The two units trained under both day and night conditions. During the day, corpsmen, doctors and litter bearers sweated under the heat, carrying some injured several hundred yards. During the night, even with the aid of night vision and chemlights, identifying friend from potential threat became more difficult. The security team worked overtime, providing muscle for all the drills.
Training for the mass casualty scenarios isn't just a good idea, it's necessary practice for the MEU's Special Operations Capable (SOC) qualifications. Mass casualty evacuations, along with humanitarian assistance and noncombatant evacuations, are just some of the missions a MEU must be proficient at conducting in order to receive their SOC designation.
Though the corpsmen were eager to prove their mettle, they appreciated the opportunity to practice.
"This a shock trauma unit, which most of the corpsmen have never worked [in] before," said Chief Petty Officer Dulcie Davis, Leading Chief Officer for MSSG-22 and Allenton, Wisconsin native. "This gives us a chance to train on the equipment. I have faith in my corpsmen's skills, but this will give them the opportunity to train in the environment they'll be working in."

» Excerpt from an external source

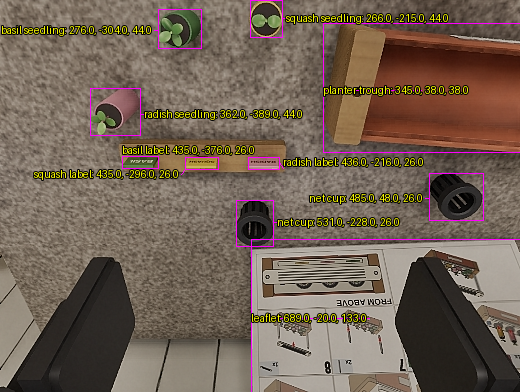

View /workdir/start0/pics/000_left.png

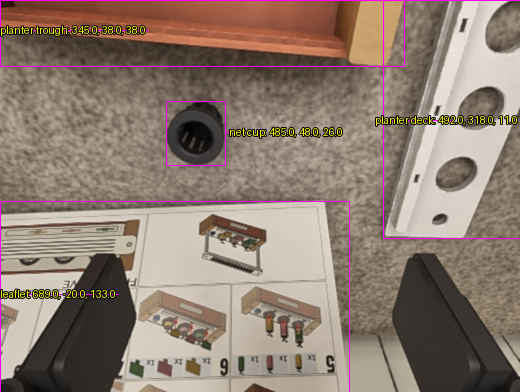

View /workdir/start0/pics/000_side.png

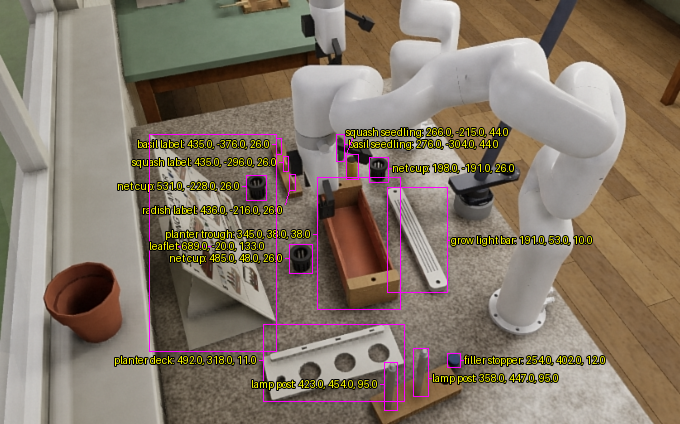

The training process is a crawl, walk, run situation. The chance to train now builds confidence for when it becomes the real deal.
"This was just a building block for this and other MEUs," said Vollbrecht. "Hopefully we can implement formal training during future PTPs for tactical medicine training. Better trained corpsmen means more lives saved."
The dedication of the corpsmen is without question.
"We took an oath when we became corpsmen to take care of someone's life, even at the expense of our own," said Lee. "It's much better to make mistakes in a controlled environment than to make them when real bullets are flying."
The 22d MEU consists of its Command Element, BLT 1/6, MSSG-22, and Marine Medium Helicopter Squadron 266 (Reinforced). It is scheduled to deploy early next year aboard the USS WASP, SHREVEPORT, and WHIDBEY ISLAND.